In a decisive move aimed at combating the growing retirement savings crisis, the UK government officially revived the landmark Pensions Commission on 21 July 2025. The commission, first convened in 2002 under Tony Blair and last active in 2005–06, is tasked with investigating why future retirees are projected to be financially worse off than current pensioners. With its final report due in 2027, the commission aims to build consensus on sustainable pension reform.
Alongside the commission’s relaunch, a legally required third review of the State Pension age has been launched.

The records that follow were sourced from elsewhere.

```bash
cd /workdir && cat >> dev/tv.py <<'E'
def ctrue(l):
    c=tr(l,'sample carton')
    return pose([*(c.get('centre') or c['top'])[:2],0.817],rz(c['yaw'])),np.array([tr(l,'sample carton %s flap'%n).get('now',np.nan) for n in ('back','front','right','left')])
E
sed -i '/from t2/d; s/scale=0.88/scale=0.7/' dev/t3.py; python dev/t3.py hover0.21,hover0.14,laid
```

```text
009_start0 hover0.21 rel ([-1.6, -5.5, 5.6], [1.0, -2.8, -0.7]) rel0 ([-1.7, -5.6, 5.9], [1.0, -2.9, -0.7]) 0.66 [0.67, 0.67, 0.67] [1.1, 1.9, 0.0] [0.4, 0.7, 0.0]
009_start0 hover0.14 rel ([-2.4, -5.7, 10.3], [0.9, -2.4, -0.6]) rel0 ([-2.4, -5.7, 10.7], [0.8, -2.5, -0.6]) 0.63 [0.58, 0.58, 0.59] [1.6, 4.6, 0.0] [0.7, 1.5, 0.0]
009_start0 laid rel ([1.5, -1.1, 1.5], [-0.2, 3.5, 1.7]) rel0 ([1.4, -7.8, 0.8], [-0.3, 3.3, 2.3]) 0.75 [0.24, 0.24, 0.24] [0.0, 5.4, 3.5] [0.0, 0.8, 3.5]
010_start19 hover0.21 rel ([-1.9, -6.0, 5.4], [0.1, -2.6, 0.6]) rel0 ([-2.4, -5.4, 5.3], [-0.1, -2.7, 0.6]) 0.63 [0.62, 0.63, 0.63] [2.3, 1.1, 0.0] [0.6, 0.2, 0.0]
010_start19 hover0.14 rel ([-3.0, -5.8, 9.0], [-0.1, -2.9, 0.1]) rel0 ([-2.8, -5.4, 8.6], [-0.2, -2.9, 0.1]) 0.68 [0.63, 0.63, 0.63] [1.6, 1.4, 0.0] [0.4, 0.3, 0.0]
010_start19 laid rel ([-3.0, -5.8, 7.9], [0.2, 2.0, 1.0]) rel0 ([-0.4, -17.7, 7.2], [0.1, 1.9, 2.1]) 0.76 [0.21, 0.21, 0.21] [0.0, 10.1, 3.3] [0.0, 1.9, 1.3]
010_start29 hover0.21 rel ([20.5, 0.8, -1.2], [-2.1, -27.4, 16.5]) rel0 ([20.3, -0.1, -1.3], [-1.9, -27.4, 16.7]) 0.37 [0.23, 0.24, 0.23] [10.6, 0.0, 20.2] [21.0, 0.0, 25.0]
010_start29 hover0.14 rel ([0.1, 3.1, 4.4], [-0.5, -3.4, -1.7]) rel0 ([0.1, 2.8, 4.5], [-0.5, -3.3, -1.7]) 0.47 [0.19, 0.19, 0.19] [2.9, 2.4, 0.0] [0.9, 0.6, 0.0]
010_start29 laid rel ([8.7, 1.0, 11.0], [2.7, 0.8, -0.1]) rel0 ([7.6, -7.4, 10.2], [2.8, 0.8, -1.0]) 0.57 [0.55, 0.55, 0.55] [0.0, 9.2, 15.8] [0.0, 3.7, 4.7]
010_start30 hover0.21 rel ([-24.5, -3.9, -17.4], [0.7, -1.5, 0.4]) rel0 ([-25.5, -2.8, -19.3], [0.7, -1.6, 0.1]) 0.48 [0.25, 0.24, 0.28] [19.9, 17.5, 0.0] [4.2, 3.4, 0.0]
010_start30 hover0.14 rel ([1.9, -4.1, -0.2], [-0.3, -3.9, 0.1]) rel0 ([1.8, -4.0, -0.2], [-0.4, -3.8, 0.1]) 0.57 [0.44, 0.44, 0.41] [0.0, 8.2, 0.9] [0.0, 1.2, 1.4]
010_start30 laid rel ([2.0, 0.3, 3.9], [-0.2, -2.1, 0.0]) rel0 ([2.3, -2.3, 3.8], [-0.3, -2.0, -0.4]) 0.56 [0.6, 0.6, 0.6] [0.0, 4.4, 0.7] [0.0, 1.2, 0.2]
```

Work and Pensions Secretary Liz Kendall confirmed that while today's State Pension age remains at 66, it is scheduled to rise to 67 between 2026–27, and further adjustments up to 68 in the mid-2040s may be considered.
Both initiatives are urgent responses to serious trends: 45% of working-age adults are saving nothing into a pension, and private pension income for those retiring in 2050 is forecast to fall by 8% (£800 annually)
Why the Pensions Commission Was Revived
The revived commission will investigate systemic barriers that inhibit saving, particularly among the self-employed, low-paid workers, women, and ethnic minority groups.
Its mandate includes exploring solutions like expanding auto‑enrolment eligibility, potential contribution increases post‑2029, and broader policy changes beyond pensions. With major income declines anticipated, the commission aims to secure retirement incomes.
State Pension Age Under Scrutiny
The State Pension age review, mandated every six years, will assess current thresholds based on life expectancy, generational equity, and international benchmarks. It mandates two independent reports: one led by Dr Suzy Morrissey on pension age factors and another by the Government Actuary’s Department evaluating life‑to‑retirement ratios
Pensions Commission Composition & Timeline
The new commission includes Baroness Jeannie Drake, Sir Ian Cheshire, and Professor Nick Pearce. It will work with industry bodies like the CBI and TUC and deliver its final recommendations by 2027. Politicians, businesses, and unions describe the commission as a “vital step forward” addressing deep inequalities and saving shortfalls
A Crisis in Savings Participation
Current figures are alarming: nearly 15 million people are undersaving, including over 3 million self-employed, 75% of low‑paid workers, and only 25% of Pakistani/Bangladeshi households contribute to pensions. Around 45% of working-age adults are not contributing at all
Gender Pension Gap & Wealth Disparities
There is a stark 48% disparity in private pension wealth: women nearing retirement expect around £5,000 less annually than men, roughly “just over £100/week” vs “just over £200/week”. Groups including women, BME communities, disabled workers, and the self-employed disproportionately face pension exclusion
Conclusion
The UK government’s revival of the Pensions Commission and the launch of a State Pension age review mark a pivotal moment in the battle against a looming retirement income crisis. With startling data, such as 45% of working adults not saving and women facing a 48% pension wealth gap, the scale of the challenge is clear.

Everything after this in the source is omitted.